以下では「イクサガミ」(戦神)という概念について、日本古来の神話・民間信仰における成り立ちや役割、現代における意義を中心に約500語以上で解説します。
―――――――――――――――――――― ■「イクサガミ」(戦神)とは何か ― 「イクサガミ」(戦神)とは、文字どおり「戦(いくさ)を司る神」を意味し、日本の古代から中世にかけて武士や朝廷、農民の間で広く信仰された神格です。一般に単独の固有名詞ではなく、武力や勇猛果敢さ、戦勝祈願の対象として崇拝される神々を総称する呼び名として用いられました。代表的な「イクサガミ」には、八幡神(応神天皇を神格化したもの)、武甕槌神(たけみかづちのかみ、香取神宮の主祭神)、以及び毘沙門天(仏教由来で戦勝守護神として信仰された)などが挙げられます。

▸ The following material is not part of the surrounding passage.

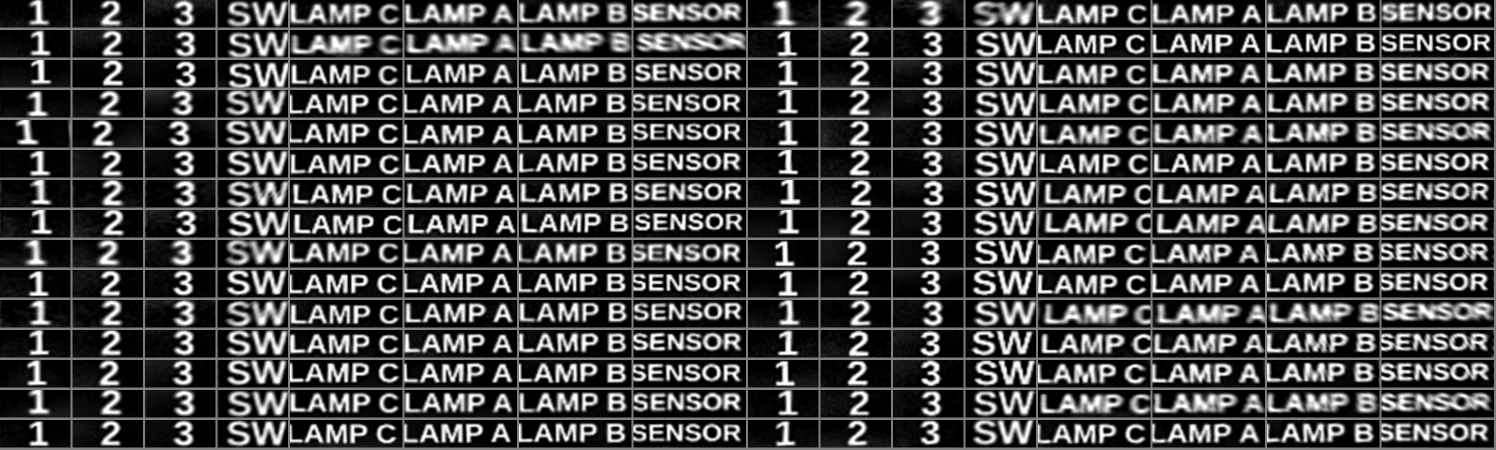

古事記や日本書紀には、武具を携えた天津神(あまつかみ)が登場し、天孫降臨や国譲りの神話の中で活躍する場面が見られます。そこから派生して、地方豪族や武家が自らの戦勝を祈念する際に祭祀を行い、やがて全国各地に「〇〇八幡宮」「△△神社」「□□稲荷社」など、武神としての性格を帯びた社寺が誕生しました。特に源平合戦以降、武家社会が台頭すると、戦神信仰は武士階級のアイデンティティとも結びつき、神社建築、鎧兜の装飾、軍旗・旗印などに象徴が取り入れられます。
中世以降は、日常的に戦闘そのものが行われなくなった地域でも、厄除開運や五穀豊穣の神として戦神が祀られ続け、いわば「外敵から領地を守る神」としての役割に拡大しました。たとえば戦国時代の堀川天皇の命により行われた戦勝祈願には、国家的な祈祷儀礼の一環として戦神が動員されています。江戸時代になると、講や念仏といった民間信仰の形で「戦神祭」が行われることもあり、地域住民と社寺との結びつきが強まりました。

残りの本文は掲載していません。